Edited by Jürgen G. Backhaus
Chapter 4: Positive, Normative and Functional Schools in Law and Economics
Francesco Parisi Various important methodological questions have accompanied the growth and evolution of law and economics. Economists and jurists alike have debated the appropriate role of economic analysis in the institutional design of lawmaking and the limits of methods of evaluation of social preferences and aggregate welfare in policy analysis. In many respects, these methodological debates have contributed to the growing intellectual interest and to the diversiﬁcation of methodologies in the economic analysis of law. The origins and the evolved domain of law and economics Law and economics is probably the most successful example of the recent surge of applied economics into areas that were once regarded as beyond the realm of economic analysis and its study of explicit market transactions. Methodologically, law and economics applies the conceptual apparatus and empirical methods of economics to the study of law. The origins of modern law and economics Extensive research has been carried out to identify the historical and antecedents to modern law and economics.
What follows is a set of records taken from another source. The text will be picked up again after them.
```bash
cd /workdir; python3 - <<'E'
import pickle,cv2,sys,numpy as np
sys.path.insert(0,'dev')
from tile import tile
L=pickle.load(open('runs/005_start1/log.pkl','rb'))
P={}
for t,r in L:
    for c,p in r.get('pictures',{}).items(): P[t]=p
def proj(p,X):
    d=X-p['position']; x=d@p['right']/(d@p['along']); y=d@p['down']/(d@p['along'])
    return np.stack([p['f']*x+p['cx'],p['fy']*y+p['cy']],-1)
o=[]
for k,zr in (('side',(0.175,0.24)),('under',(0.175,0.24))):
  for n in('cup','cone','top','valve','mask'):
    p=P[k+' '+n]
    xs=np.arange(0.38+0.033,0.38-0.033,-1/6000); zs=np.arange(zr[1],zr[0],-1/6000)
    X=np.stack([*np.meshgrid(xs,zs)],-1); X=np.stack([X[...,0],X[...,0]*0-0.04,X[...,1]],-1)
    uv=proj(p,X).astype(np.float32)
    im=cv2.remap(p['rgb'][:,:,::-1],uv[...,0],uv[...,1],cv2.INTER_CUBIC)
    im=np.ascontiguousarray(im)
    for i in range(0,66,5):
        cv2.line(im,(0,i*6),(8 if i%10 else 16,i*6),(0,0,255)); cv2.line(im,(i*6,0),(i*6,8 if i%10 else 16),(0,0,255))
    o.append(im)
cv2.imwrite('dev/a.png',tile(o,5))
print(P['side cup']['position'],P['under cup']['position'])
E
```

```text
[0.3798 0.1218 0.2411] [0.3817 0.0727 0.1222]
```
Indeed, this volume contains several biographical entries devoted to precursors and early European exponents of the law and economics movement. It is interesting to see that, although the recognition of law and economics as an independent ﬁeld of research is the result of studies carried out in the United States after the 1970s, most of the precursors can be found in Europe. Notable antecedents to law and economics include the work of Adam Smith on the economic effects of legislation (1776), and Jeremy Bentham’s theory of...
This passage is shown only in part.